I am trying so very hard not to take other peoples’ issues personally. Trying not to let their issues impact me. Trying not to be petty and to rise above it.

But I think what it boils down to is the crap I have taken from R about my mood disorder. And still take.

Because in my mind it is shallow and asinine. NO ONE would tell a diabetic, “Your low blood sugar is a bummer, and you needing insulin and checking your blood sugar is a hassle for me, plus your special diet annoys me…”

To complain to someone with a MOOD DISORDER about BEING MOODY just seems like the height of arrogance, idiocy, ignorance, and plain being a jerk.

If he can’t see past my disorder and recognize I have a lot of good qualities…

Then I don’t feel the need to give him said consideration.

Sometimes, I just want to whack him upside the head (like Gibbs does to DiNozo on NCIS) and tell him what a douche he is about my mood disorder versus how he views his own alcoholism as not being a problem.

But it wouldn’t do any good.
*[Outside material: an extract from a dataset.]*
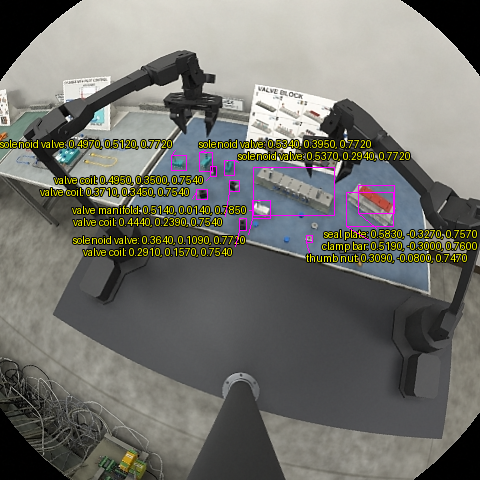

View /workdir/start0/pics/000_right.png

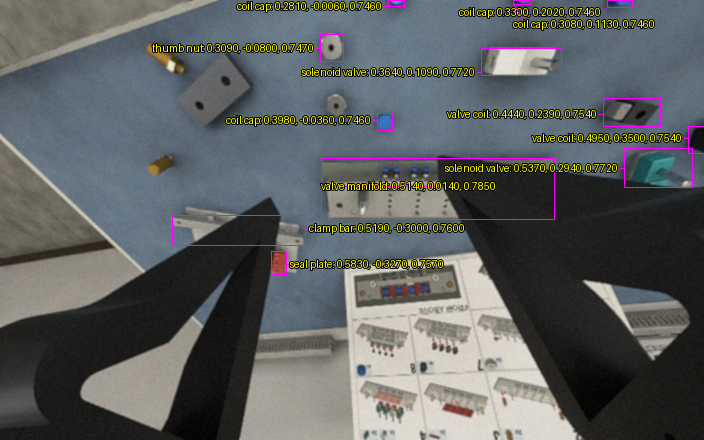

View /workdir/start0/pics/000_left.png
I have about given up on the human race.

It’s just him, though. I don’t know why I let him get to me. Maybe I still feel like doing penance because of all the years I was misdiagnosed and the wrong meds made me worse and I remember what a terror I was.

No one makes me feel the way he does. Except for the donor, of course, and even that has pretty much become nil. He’s not worth my fucking time or energy. His actions proved me right to the nth degree.

With R…I am never sure if it’s reality and he is a manipulative user or if I am just psychotic.

I wish I knew.

And that is the worst part about this mood stuff.

The perpetual states of distorted thought that make you unable to trust your own mind. I can handle mood swings, panic attacks, manic episodes…But not being able to trust my own judgment is unbearable.